Когда священник удалился, князь размышлял над тем, что ему пришлось услышать. Неужели он должен знать, что графиня нашла в шкафу, принадлежавшем Кати, пульверизатор с надписью «Акакос» и мертвого петуха? И зачем графиня передала священнику флакончик с сигнатурой? Почему в последние дни плачет Елена? А не забыла ли она, что вполне хватило бы 50% бромистой кислоты, 2,5% лимонной и 2,5% дубильной?
Прогуливаясь по парку, он испытывал чрезвычайно приятные ощущения. Его радовали зеленые водоросли пруда. Люди, как всегда, с подобострастием приветствовали его. Эти картины насыщались таким мажором, какого он никогда так сильно не ощущал. И не понять, сам ли он порождал этот мажор тем, что все на своем пути окутывал флером благоволения к собственной персоне, или же острота ощущений объяснялась тем, что за ними следовало удовольствие? Казалось, его сопровождает какой-то высокий свет. Он чувствовал, что этот свет исходит от него самого и осеняет его. Вот он видит мать во дворе замка. Она заставляет его зажимать локтями палку поперек спины для исправления осанки. Он должен ходить прямо, не сутулясь. И он с радостью начинает ходить с прямой спиной, делая круг за кругом. Он пересекает двор, идет мимо кухни и поднимается на второй этаж, а оттуда на третий, и взбирается по лестнице на чердак, он с безупречно прямой спиной вскакивает на изборожденные трещинами стропила.
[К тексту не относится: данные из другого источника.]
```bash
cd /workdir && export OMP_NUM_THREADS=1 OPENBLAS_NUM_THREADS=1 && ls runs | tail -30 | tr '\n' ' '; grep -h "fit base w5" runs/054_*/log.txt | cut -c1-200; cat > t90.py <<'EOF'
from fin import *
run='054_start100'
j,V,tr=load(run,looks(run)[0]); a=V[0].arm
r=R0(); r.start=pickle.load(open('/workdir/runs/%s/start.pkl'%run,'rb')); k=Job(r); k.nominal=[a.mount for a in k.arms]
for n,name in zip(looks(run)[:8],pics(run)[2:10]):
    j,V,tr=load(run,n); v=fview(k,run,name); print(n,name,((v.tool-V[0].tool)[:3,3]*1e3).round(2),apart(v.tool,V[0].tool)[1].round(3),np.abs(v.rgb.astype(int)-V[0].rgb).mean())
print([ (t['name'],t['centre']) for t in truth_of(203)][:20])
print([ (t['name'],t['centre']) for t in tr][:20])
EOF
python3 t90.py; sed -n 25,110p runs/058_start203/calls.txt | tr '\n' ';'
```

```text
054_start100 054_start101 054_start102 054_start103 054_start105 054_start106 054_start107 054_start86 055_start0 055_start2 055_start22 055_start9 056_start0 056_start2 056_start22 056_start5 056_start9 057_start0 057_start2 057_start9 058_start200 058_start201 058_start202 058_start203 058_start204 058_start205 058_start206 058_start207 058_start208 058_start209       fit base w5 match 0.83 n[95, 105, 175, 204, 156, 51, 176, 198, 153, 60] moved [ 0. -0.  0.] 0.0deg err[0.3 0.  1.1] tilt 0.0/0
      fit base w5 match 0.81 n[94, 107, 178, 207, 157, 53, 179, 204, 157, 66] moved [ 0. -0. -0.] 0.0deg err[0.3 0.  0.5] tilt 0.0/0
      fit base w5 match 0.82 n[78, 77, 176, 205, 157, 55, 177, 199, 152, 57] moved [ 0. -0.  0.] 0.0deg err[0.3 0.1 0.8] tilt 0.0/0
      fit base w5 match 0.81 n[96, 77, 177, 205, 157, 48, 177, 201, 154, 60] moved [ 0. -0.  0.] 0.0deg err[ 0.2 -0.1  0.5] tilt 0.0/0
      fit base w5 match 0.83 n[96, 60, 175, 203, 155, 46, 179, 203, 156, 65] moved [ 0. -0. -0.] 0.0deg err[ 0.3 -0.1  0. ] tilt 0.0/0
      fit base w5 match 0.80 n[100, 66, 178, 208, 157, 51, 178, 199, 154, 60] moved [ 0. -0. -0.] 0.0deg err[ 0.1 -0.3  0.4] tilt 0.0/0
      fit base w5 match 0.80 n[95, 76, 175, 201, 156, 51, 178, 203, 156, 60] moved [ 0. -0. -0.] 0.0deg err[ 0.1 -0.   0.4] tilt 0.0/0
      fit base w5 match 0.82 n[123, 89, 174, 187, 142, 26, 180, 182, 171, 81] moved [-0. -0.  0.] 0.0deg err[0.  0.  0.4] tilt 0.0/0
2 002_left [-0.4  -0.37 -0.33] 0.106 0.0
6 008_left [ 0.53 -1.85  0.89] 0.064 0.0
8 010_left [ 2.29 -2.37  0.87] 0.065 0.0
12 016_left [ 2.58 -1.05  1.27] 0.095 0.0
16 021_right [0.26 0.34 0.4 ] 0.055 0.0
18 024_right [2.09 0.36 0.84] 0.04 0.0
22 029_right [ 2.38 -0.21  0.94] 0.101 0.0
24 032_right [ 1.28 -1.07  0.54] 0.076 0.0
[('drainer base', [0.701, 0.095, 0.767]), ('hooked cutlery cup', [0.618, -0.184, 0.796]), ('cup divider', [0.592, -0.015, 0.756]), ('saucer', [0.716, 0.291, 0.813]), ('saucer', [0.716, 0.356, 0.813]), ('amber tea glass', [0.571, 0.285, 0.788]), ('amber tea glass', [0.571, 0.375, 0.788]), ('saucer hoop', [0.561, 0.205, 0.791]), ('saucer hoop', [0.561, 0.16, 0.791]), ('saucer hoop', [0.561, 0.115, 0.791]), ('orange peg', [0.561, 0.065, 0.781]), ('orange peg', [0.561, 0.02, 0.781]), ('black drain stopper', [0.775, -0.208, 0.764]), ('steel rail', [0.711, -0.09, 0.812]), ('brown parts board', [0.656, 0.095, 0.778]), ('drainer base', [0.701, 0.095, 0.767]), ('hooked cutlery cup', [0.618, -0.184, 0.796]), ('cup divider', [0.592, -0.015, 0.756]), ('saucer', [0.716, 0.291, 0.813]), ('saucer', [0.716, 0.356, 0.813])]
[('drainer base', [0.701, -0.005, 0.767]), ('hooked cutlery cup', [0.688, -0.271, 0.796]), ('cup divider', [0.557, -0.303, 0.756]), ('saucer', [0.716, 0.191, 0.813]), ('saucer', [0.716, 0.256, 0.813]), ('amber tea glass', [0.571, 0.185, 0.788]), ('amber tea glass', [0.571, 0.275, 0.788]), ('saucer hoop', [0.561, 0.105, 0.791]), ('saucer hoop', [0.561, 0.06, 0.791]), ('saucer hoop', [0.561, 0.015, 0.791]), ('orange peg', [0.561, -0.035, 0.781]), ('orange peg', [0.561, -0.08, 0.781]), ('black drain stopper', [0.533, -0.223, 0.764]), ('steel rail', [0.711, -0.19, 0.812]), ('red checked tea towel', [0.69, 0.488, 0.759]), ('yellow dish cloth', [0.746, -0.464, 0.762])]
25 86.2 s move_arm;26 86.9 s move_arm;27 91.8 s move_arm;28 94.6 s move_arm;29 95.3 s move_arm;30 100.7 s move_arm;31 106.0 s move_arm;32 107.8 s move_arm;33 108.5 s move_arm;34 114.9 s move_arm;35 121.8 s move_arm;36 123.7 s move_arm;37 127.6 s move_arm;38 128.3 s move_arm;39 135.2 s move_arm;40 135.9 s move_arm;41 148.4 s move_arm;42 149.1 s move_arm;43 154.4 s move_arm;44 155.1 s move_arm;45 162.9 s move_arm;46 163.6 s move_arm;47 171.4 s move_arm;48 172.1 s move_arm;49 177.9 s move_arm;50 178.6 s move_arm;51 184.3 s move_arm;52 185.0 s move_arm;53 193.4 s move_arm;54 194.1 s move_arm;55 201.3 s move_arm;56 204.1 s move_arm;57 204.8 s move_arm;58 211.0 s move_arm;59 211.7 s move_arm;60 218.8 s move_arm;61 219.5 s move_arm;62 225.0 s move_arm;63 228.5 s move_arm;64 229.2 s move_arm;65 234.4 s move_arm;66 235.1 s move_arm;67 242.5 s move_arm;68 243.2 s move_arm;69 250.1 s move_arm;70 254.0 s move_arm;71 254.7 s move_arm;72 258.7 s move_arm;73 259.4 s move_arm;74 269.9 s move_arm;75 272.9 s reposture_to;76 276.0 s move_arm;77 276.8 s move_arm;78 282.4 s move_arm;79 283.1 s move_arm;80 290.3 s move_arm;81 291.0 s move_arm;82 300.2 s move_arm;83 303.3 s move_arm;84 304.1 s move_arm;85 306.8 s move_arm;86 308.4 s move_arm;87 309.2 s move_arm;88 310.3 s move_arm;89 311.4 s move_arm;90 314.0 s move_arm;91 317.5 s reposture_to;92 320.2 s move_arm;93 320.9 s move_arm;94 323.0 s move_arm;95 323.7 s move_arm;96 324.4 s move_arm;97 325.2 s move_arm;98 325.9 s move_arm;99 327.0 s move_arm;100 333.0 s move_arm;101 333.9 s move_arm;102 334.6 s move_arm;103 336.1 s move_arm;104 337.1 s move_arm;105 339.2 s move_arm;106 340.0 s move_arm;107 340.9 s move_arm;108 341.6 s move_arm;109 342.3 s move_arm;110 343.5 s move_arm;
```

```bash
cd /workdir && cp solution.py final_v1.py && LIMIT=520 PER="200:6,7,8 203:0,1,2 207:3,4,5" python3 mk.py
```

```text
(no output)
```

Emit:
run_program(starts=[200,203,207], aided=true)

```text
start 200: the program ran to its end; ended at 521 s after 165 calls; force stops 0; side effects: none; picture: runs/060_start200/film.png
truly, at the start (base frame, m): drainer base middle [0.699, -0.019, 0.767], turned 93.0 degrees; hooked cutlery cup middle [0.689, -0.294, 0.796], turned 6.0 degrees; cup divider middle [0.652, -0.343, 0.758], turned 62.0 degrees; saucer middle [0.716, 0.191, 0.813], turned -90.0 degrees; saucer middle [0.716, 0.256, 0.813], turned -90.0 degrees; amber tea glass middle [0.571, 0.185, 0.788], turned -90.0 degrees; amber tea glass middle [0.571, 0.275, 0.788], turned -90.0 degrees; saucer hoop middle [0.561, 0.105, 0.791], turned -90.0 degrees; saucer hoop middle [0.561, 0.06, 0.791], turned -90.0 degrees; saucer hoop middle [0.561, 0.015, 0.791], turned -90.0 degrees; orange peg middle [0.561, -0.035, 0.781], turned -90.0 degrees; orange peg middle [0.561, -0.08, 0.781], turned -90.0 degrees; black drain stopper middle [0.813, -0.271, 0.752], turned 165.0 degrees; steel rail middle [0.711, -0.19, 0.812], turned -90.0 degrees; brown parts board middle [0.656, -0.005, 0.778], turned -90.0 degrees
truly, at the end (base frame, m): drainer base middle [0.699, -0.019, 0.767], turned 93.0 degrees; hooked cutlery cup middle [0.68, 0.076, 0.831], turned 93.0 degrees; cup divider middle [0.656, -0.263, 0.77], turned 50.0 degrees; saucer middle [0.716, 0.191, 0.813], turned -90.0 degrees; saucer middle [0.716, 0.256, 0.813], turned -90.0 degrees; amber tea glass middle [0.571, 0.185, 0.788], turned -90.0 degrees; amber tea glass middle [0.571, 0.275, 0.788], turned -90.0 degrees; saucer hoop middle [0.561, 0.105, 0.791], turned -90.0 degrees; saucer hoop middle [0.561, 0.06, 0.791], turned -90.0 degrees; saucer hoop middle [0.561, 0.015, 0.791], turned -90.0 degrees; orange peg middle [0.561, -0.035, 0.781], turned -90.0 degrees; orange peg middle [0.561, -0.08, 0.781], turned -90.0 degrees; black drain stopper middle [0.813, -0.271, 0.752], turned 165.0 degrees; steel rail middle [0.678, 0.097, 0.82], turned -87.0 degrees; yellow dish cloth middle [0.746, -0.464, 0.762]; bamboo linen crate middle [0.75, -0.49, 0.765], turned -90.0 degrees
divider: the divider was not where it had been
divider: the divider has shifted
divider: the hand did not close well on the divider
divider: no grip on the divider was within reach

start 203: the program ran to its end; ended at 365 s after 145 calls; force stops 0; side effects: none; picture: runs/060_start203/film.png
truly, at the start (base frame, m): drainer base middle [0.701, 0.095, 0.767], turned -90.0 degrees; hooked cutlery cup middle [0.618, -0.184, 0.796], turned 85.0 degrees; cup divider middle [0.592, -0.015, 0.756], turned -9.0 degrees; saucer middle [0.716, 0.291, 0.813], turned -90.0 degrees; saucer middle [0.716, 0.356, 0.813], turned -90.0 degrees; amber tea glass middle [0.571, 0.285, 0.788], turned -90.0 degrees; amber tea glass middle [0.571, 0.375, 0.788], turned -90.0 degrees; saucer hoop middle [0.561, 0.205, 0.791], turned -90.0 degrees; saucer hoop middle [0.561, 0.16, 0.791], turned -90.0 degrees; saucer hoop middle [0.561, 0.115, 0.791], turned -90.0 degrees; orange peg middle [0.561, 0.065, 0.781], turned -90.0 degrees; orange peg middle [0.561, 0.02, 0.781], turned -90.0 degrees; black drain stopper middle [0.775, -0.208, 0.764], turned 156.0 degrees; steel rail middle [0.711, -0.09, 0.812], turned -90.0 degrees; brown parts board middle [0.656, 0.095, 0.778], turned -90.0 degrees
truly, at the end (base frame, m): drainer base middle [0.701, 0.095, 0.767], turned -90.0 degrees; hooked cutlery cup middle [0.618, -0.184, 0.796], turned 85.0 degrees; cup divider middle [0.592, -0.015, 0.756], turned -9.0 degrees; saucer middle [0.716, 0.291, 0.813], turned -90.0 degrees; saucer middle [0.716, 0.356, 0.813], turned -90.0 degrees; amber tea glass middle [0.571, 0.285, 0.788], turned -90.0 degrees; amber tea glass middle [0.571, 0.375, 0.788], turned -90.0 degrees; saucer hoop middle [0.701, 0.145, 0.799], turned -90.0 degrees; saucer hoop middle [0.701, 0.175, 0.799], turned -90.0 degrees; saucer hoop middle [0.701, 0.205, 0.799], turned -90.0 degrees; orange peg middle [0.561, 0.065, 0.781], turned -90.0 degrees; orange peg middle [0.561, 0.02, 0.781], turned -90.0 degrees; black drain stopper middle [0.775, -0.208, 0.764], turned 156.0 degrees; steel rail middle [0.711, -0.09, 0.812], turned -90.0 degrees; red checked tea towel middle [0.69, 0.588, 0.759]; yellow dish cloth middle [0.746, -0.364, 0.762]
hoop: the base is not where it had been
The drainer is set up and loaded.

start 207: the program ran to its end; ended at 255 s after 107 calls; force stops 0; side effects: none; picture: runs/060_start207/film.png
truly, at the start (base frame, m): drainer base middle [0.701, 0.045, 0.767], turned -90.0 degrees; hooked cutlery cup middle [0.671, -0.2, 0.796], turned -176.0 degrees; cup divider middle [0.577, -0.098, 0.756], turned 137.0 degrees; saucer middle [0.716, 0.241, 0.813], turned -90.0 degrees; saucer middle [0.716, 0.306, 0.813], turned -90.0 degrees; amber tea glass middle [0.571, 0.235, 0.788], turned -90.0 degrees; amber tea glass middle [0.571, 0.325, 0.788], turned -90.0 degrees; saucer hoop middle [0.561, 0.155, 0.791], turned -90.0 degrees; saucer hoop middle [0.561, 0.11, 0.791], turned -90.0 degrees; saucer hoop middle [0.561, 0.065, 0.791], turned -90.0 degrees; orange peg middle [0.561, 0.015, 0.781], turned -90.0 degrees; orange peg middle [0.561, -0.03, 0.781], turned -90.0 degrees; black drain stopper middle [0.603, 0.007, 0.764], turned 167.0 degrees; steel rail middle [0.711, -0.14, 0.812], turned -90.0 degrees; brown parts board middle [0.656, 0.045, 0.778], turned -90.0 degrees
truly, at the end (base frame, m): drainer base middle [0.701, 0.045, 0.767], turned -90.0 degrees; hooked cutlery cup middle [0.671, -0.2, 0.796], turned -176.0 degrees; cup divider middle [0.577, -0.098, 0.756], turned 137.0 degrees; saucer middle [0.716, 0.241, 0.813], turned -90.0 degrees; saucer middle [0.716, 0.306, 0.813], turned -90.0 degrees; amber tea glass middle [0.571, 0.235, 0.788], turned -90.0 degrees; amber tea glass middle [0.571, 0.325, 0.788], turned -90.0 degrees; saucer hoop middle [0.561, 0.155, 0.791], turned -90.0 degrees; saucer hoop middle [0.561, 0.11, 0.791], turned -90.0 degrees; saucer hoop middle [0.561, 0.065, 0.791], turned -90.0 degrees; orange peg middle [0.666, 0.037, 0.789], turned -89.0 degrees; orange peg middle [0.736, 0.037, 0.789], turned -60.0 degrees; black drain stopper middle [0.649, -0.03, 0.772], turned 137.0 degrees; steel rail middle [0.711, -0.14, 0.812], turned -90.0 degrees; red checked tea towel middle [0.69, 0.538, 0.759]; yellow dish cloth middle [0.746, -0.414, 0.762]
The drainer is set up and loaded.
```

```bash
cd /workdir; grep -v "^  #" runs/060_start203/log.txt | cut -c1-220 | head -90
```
Он поднимается в башню. Закончив упражнения, он прячется от людей под чужими одеждами. Он бежит в гардеробную и надевает лакейскую ливрею или белую меховую шубу. Он никогда не облачается в женское платье. Вот он выскакивает во двор в облачении священника, а потом скрывается в гуще дикого винограда, увившего стены. Он не хочет быть ребенком. Он крестится и произносит три имени, пропуская свое первое. Он думает о своем отце, и тот заслоняется образом матери. Он вспоминает об отце лишь постольку, поскольку думает о матери. Кухарок он кличет «Кухней», садовника «Садом», слугу Мандля «Серебром», конюха «Лошадью». Куда бы он ни направился, мать идет по пятам. Иногда он уходит из-под надзора. Он делает это ненароком. Просто она теряет его из виду. Он углубляется в кустарник. Выходит на просеку и видит мальчиков в матросских костюмах. Этих ребят он уже видел во время их конфирмации, когда сидел на хорах. А тут они сели в круг и забавляются своими члениками. Он поднимает крик, и они исчезают в подлеске: маленький князь есть князь, а стало быть, мужчина. После этого он несколько дней не мог говорить, так как не хотел в разговоре ничего утаивать от матери. Он не ходит с егерями на охоту. Но когда они собираются перед замком, он смотрит на них во все глаза.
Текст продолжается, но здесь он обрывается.